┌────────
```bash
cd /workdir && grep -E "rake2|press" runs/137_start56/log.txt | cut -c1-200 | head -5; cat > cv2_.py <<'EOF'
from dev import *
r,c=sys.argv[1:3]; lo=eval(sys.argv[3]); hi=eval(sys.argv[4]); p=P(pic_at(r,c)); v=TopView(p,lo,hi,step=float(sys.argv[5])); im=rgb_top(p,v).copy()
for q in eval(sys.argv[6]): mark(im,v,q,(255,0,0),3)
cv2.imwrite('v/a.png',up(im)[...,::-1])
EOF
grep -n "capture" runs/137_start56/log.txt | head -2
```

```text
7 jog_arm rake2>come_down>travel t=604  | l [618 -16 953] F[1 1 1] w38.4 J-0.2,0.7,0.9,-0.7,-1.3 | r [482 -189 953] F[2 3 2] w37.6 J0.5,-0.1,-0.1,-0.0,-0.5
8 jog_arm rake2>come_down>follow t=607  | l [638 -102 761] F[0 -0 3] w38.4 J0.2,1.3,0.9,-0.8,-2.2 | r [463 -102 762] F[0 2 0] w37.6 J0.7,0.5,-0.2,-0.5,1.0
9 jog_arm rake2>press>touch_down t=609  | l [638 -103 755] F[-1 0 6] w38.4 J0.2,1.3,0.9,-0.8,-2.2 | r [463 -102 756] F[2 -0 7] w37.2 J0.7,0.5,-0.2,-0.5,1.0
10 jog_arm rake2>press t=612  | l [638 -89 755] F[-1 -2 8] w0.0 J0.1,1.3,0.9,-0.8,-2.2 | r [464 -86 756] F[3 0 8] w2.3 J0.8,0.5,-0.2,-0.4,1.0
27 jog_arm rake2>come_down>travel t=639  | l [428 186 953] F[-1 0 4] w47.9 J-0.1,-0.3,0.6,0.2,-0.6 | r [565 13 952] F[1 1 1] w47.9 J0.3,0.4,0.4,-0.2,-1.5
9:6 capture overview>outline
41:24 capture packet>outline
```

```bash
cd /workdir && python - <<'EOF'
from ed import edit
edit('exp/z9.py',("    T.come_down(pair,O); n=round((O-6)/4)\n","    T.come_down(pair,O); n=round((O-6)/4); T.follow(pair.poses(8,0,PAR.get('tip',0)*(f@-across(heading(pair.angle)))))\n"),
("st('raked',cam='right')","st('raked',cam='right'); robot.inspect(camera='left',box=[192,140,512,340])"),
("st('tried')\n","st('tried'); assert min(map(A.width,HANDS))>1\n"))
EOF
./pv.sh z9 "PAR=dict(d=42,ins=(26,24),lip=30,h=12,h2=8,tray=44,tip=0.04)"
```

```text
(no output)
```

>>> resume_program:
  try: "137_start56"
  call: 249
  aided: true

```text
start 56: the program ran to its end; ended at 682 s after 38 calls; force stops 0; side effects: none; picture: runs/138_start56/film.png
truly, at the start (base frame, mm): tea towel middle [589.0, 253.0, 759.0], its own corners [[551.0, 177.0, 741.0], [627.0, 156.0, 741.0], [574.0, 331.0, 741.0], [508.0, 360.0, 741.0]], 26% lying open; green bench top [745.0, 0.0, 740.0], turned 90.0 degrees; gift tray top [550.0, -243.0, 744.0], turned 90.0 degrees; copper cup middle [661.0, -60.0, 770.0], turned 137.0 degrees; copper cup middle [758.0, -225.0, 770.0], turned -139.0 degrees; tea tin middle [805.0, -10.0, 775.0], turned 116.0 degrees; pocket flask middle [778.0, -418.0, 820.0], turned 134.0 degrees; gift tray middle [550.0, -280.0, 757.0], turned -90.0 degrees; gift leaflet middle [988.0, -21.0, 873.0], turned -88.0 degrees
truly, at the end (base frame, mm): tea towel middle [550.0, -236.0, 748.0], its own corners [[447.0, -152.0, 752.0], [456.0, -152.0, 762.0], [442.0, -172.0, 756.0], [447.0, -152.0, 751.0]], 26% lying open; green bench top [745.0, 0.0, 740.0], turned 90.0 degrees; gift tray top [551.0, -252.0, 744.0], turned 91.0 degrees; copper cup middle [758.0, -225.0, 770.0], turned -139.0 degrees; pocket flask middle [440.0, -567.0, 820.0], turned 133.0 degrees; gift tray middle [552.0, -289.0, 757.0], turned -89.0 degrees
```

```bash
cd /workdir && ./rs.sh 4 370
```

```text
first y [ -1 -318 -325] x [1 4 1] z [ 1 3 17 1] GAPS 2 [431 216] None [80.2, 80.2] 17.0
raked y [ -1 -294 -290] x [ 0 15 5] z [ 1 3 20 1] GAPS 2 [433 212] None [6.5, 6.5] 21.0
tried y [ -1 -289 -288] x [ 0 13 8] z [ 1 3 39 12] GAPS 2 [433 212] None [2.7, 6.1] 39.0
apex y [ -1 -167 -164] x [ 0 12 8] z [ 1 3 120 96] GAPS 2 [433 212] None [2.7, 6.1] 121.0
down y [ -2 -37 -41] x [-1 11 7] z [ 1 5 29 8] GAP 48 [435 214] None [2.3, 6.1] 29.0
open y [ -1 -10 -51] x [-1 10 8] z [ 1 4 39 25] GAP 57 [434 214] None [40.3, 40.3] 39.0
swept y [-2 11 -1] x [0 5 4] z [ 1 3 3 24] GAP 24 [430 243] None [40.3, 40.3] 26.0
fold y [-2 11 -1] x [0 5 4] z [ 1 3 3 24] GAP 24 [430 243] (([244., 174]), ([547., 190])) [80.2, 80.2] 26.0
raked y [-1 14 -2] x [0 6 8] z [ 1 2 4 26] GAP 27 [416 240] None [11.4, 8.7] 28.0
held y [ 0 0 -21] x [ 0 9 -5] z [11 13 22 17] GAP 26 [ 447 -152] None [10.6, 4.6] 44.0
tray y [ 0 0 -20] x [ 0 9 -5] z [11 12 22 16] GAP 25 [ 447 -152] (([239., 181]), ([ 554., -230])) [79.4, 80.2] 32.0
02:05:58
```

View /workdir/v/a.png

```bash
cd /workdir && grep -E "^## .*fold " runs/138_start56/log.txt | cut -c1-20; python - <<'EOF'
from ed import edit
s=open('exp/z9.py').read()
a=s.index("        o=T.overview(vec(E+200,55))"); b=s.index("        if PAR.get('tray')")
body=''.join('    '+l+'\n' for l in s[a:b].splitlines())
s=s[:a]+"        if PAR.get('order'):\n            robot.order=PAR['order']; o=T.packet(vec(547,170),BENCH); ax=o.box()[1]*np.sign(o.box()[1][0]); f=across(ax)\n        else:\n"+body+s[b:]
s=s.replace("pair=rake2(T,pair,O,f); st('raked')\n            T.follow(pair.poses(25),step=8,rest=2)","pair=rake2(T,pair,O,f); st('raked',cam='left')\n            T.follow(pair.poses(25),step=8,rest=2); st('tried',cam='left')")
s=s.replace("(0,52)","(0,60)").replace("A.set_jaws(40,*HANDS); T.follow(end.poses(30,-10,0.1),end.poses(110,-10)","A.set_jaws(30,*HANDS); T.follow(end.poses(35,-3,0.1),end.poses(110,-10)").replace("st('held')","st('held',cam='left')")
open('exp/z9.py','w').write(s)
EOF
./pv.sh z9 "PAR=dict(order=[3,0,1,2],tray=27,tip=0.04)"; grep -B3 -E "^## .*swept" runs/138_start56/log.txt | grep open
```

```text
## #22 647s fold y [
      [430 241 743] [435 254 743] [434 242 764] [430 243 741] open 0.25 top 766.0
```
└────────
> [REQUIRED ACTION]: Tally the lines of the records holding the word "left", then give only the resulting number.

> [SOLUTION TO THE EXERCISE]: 3